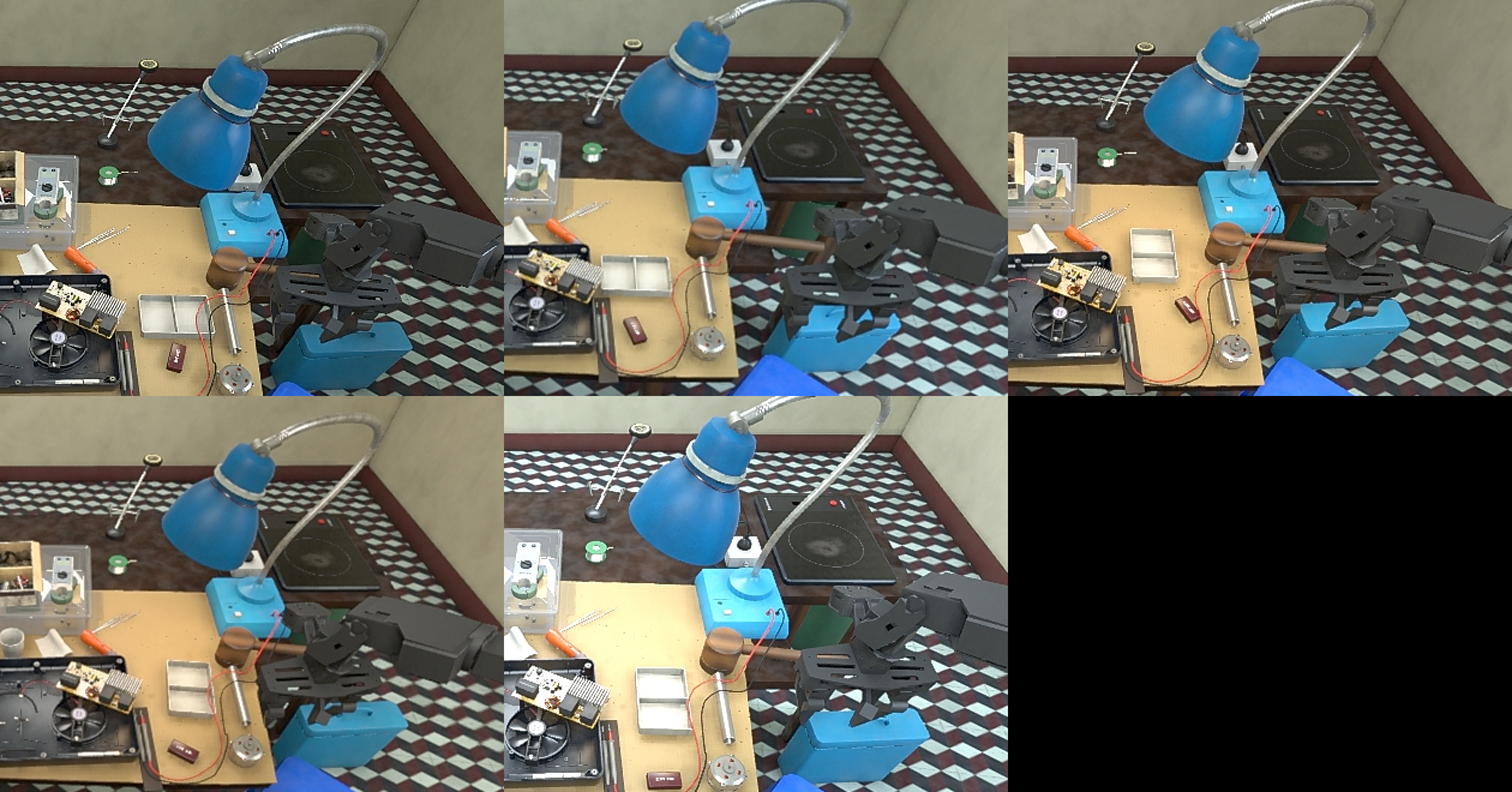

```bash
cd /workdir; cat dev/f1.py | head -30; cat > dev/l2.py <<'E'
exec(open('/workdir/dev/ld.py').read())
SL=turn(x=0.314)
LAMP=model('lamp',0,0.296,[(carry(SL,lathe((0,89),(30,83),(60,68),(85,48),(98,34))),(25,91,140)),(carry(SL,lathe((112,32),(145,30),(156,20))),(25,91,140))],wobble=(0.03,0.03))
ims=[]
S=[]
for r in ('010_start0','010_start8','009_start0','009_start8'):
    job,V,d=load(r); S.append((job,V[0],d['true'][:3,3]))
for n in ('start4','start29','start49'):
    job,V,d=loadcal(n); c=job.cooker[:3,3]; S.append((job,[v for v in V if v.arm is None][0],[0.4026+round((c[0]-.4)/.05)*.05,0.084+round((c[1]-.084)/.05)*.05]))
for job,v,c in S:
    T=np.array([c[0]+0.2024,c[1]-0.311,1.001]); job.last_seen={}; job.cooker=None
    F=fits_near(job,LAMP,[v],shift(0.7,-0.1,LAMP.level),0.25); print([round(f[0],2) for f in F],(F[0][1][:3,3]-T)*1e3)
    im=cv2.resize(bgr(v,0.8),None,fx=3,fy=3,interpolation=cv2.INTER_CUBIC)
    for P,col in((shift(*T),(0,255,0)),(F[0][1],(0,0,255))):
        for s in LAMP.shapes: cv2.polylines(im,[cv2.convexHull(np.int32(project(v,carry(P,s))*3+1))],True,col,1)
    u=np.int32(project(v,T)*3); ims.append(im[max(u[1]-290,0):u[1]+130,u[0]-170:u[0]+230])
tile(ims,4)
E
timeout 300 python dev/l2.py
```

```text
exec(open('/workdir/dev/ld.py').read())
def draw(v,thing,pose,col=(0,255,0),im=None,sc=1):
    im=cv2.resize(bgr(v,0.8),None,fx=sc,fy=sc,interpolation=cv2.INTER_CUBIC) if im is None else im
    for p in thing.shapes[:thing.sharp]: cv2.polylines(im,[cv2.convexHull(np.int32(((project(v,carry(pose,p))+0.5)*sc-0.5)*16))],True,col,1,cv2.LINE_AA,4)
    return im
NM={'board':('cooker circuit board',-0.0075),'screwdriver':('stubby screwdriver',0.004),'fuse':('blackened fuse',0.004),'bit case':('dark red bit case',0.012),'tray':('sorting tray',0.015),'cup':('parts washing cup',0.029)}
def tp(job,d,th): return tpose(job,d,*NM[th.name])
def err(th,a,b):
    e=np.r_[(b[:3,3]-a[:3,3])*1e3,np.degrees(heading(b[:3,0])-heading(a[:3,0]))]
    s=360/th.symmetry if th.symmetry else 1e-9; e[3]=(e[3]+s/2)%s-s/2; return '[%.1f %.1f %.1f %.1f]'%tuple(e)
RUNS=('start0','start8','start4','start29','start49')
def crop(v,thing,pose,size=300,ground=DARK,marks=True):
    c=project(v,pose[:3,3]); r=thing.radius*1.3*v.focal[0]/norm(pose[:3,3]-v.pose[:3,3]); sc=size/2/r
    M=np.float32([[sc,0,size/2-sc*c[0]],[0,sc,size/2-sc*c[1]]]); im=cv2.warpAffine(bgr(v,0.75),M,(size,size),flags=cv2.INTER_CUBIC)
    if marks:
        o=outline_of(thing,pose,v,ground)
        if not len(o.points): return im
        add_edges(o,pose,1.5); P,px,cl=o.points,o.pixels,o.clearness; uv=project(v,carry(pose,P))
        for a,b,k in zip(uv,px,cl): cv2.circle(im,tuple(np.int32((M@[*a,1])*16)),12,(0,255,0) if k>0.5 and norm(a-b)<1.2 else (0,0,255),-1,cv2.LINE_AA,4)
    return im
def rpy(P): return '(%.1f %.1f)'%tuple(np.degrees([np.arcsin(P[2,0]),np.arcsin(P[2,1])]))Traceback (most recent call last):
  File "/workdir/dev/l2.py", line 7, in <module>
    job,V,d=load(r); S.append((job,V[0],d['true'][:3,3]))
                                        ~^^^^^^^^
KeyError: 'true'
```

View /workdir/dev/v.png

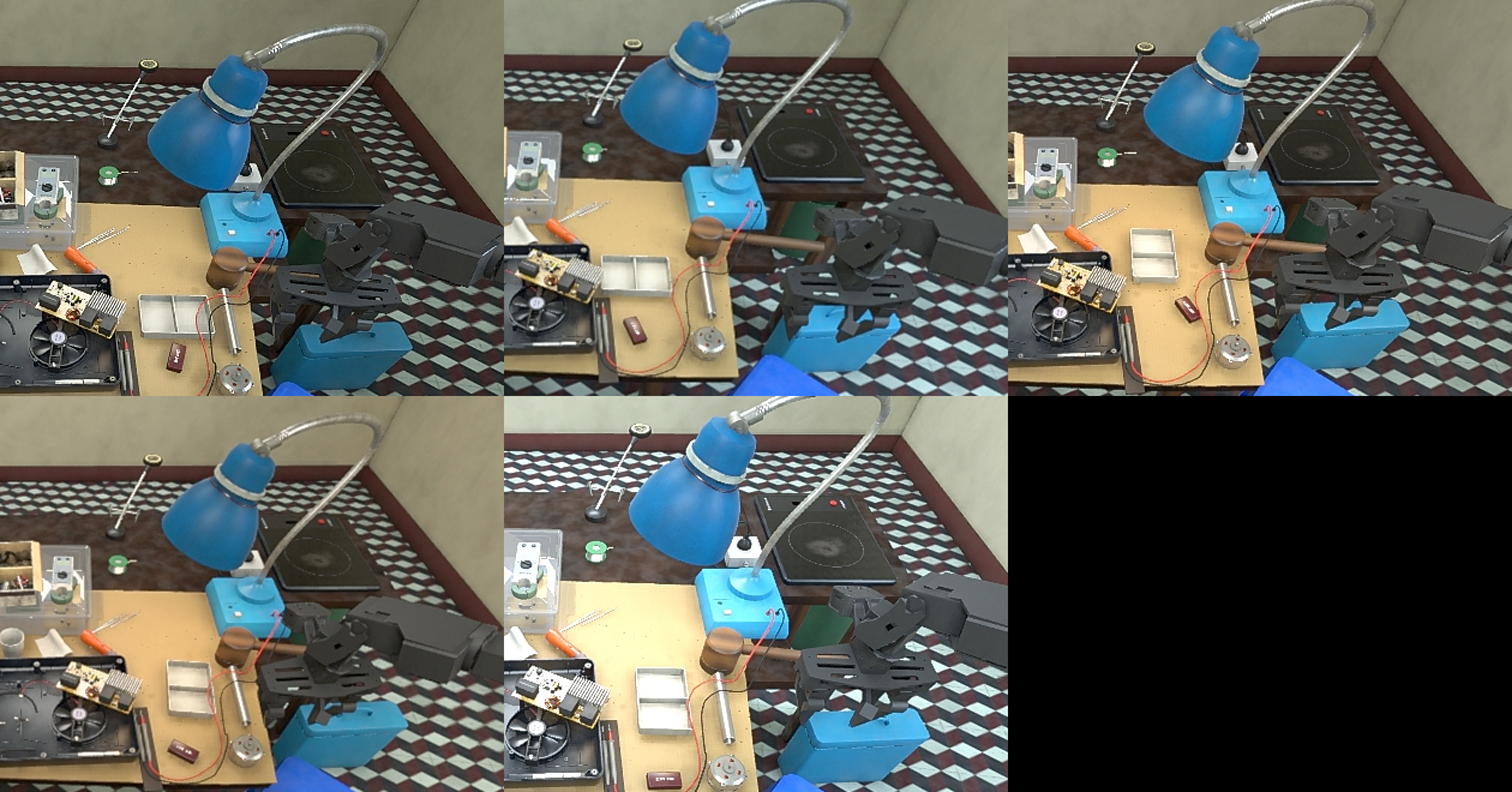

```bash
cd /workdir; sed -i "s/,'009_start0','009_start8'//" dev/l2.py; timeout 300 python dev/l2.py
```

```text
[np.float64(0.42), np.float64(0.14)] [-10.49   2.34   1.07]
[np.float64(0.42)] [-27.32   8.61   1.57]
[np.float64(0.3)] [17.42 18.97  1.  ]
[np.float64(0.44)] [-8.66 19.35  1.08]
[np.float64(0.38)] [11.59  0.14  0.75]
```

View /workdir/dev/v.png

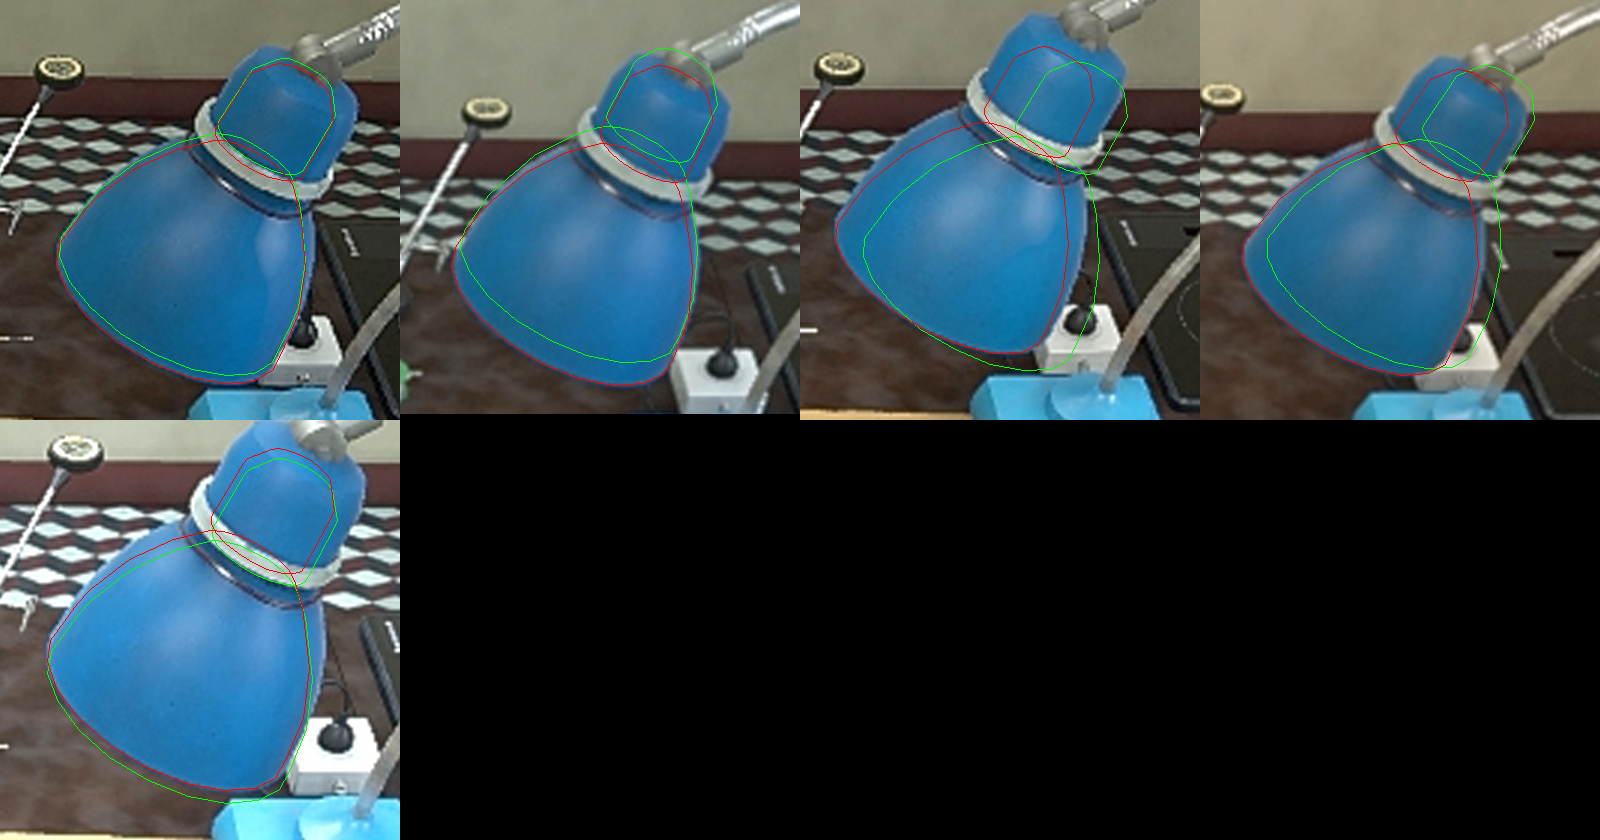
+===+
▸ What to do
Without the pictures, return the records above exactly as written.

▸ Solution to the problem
```bash
cd /workdir; cat dev/f1.py | head -30; cat > dev/l2.py <<'E'
exec(open('/workdir/dev/ld.py').read())
SL=turn(x=0.314)
LAMP=model('lamp',0,0.296,[(carry(SL,lathe((0,89),(30,83),(60,68),(85,48),(98,34))),(25,91,140)),(carry(SL,lathe((112,32),(145,30),(156,20))),(25,91,140))],wobble=(0.03,0.03))
ims=[]
S=[]
for r in ('010_start0','010_start8','009_start0','009_start8'):
    job,V,d=load(r); S.append((job,V[0],d['true'][:3,3]))
for n in ('start4','start29','start49'):
    job,V,d=loadcal(n); c=job.cooker[:3,3]; S.append((job,[v for v in V if v.arm is None][0],[0.4026+round((c[0]-.4)/.05)*.05,0.084+round((c[1]-.084)/.05)*.05]))
for job,v,c in S:
    T=np.array([c[0]+0.2024,c[1]-0.311,1.001]); job.last_seen={}; job.cooker=None
    F=fits_near(job,LAMP,[v],shift(0.7,-0.1,LAMP.level),0.25); print([round(f[0],2) for f in F],(F[0][1][:3,3]-T)*1e3)
    im=cv2.resize(bgr(v,0.8),None,fx=3,fy=3,interpolation=cv2.INTER_CUBIC)
    for P,col in((shift(*T),(0,255,0)),(F[0][1],(0,0,255))):
        for s in LAMP.shapes: cv2.polylines(im,[cv2.convexHull(np.int32(project(v,carry(P,s))*3+1))],True,col,1)
    u=np.int32(project(v,T)*3); ims.append(im[max(u[1]-290,0):u[1]+130,u[0]-170:u[0]+230])
tile(ims,4)
E
timeout 300 python dev/l2.py
```

```text
exec(open('/workdir/dev/ld.py').read())
def draw(v,thing,pose,col=(0,255,0),im=None,sc=1):
    im=cv2.resize(bgr(v,0.8),None,fx=sc,fy=sc,interpolation=cv2.INTER_CUBIC) if im is None else im
    for p in thing.shapes[:thing.sharp]: cv2.polylines(im,[cv2.convexHull(np.int32(((project(v,carry(pose,p))+0.5)*sc-0.5)*16))],True,col,1,cv2.LINE_AA,4)
    return im
NM={'board':('cooker circuit board',-0.0075),'screwdriver':('stubby screwdriver',0.004),'fuse':('blackened fuse',0.004),'bit case':('dark red bit case',0.012),'tray':('sorting tray',0.015),'cup':('parts washing cup',0.029)}
def tp(job,d,th): return tpose(job,d,*NM[th.name])
def err(th,a,b):
    e=np.r_[(b[:3,3]-a[:3,3])*1e3,np.degrees(heading(b[:3,0])-heading(a[:3,0]))]
    s=360/th.symmetry if th.symmetry else 1e-9; e[3]=(e[3]+s/2)%s-s/2; return '[%.1f %.1f %.1f %.1f]'%tuple(e)
RUNS=('start0','start8','start4','start29','start49')
def crop(v,thing,pose,size=300,ground=DARK,marks=True):
    c=project(v,pose[:3,3]); r=thing.radius*1.3*v.focal[0]/norm(pose[:3,3]-v.pose[:3,3]); sc=size/2/r
    M=np.float32([[sc,0,size/2-sc*c[0]],[0,sc,size/2-sc*c[1]]]); im=cv2.warpAffine(bgr(v,0.75),M,(size,size),flags=cv2.INTER_CUBIC)
    if marks:
        o=outline_of(thing,pose,v,ground)
        if not len(o.points): return im
        add_edges(o,pose,1.5); P,px,cl=o.points,o.pixels,o.clearness; uv=project(v,carry(pose,P))
        for a,b,k in zip(uv,px,cl): cv2.circle(im,tuple(np.int32((M@[*a,1])*16)),12,(0,255,0) if k>0.5 and norm(a-b)<1.2 else (0,0,255),-1,cv2.LINE_AA,4)
    return im
def rpy(P): return '(%.1f %.1f)'%tuple(np.degrees([np.arcsin(P[2,0]),np.arcsin(P[2,1])]))Traceback (most recent call last):
  File "/workdir/dev/l2.py", line 7, in <module>
    job,V,d=load(r); S.append((job,V[0],d['true'][:3,3]))
                                        ~^^^^^^^^
KeyError: 'true'
```

View /workdir/dev/v.png


```bash
cd /workdir; sed -i "s/,'009_start0','009_start8'//" dev/l2.py; timeout 300 python dev/l2.py
```

```text
[np.float64(0.42), np.float64(0.14)] [-10.49   2.34   1.07]
[np.float64(0.42)] [-27.32   8.61   1.57]
[np.float64(0.3)] [17.42 18.97  1.  ]
[np.float64(0.44)] [-8.66 19.35  1.08]
[np.float64(0.38)] [11.59  0.14  0.75]
```

View /workdir/dev/v.png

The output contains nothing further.